We agree with defendant, and the People properly concede, that the evidence is legally insufficient to support the conviction of attempted rape in the first degree under the fifth count of the indictment. Although defendant did not preserve that issue for our review, we exercise our power to address it as a matter of discretion in the interest of justice (see CPL 470.15 [6] [a] ). The People alleged in their bill of particulars under count five of the indictment that defendant attempted to engage in sexual intercourse with the victim after striking her in the face. The victim, however, did not testify to any attempted rape that occurred after defendant punched her in the eye. We therefore modify the judgment by reversing the conviction of attempted rape in the first degree under count five of the indictment and dismissing that count.
Defendant failed to preserve for our review his contention that the remaining count of attempted rape in the first degree under count four of the indictment was rendered duplicitous by the trial testimony (see People v. Allen , 24 N.Y.3d 441, 449-450, 999 N.Y.S.2d 350, 24 N.E.3d 586 [2014] ; People v. Box , 145 A.D.3d 1510, 1512, 44 N.Y.S.3d 645 [4th Dept. 2016], lv denied 29 N.Y.3d 1076, 64 N.Y.S.3d 166, 86 N.E.3d 253 [2017] ), nor did he preserve his related contention that the prosecutor elicited evidence of uncharged crimes (see People v. Benton , 115 A.D.2d 916, 917, 496 N.Y.S.2d 813 [3d Dept. 1985] ). Defendant also failed to preserve for our review his contention that the People impermissibly changed the theory of endangering the welfare of a child as set forth in the bill of particulars (see generally Allen , 24 N.Y.3d at 449-450, 999 N.Y.S.2d 350, 24 N.E.3d 586 ). We decline to exercise our power to review those contentions as a matter of discretion in the interest of justice (see CPL 470.15 [6] [a] ).

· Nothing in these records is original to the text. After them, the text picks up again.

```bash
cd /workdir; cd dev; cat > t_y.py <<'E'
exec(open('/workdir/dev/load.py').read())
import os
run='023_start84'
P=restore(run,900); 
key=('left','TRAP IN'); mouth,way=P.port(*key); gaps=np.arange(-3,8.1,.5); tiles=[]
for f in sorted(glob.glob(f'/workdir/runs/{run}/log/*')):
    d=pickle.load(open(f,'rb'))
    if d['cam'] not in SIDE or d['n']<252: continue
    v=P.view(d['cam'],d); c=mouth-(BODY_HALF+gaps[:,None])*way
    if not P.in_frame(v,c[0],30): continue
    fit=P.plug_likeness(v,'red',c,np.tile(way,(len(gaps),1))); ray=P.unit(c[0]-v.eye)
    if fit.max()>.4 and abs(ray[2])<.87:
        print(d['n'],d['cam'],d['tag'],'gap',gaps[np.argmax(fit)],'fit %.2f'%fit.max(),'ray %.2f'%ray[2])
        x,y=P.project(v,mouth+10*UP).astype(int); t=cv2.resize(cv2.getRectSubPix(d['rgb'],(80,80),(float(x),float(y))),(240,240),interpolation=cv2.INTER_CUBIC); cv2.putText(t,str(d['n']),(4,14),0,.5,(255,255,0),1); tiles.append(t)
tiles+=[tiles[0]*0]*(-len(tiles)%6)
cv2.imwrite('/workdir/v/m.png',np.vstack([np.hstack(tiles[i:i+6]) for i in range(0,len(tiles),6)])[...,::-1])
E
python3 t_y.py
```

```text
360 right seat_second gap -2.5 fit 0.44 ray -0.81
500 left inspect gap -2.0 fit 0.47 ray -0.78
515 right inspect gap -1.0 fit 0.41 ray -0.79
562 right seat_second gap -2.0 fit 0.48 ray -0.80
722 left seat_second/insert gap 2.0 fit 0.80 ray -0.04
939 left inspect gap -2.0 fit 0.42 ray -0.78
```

Defendant contends that the court erred in refusing to suppress the cell phone recovered from his person at the time of his arrest because the search warrant application was not supported by probable cause inasmuch as it did not allege that the cell phone actually belonged to him. That contention is not preserved for our review (see People v. Navarro , 158 A.D.3d 1242, 1243-1244, 71 N.Y.S.3d 297 [4th Dept. 2018], lv denied 31 N.Y.3d 1120, 81 N.Y.S.3d 379, 106 N.E.3d 762 [2018] ), and we conclude that it is without merit in any event. Search warrant applications are not to be read "hypertechnically and may be ‘accorded all reasonable inferences’ " ( People v. Robinson , 68 N.Y.2d 541, 552, 510 N.Y.S.2d 837, 503 N.E.2d 485 [1986] ; see generally People v. Wright , 34 A.D.3d 1274, 1275, 823 N.Y.S.2d 812 [4th Dept. 2006], lv denied 8 N.Y.3d 886, 832 N.Y.S.2d 498, 864 N.E.2d 628 [2007] ). We conclude that it was reasonable to infer that the cell phone in the possession of the police belonged to defendant based on the allegations in the search warrant application.
Finally, the sentence is not unduly harsh or severe.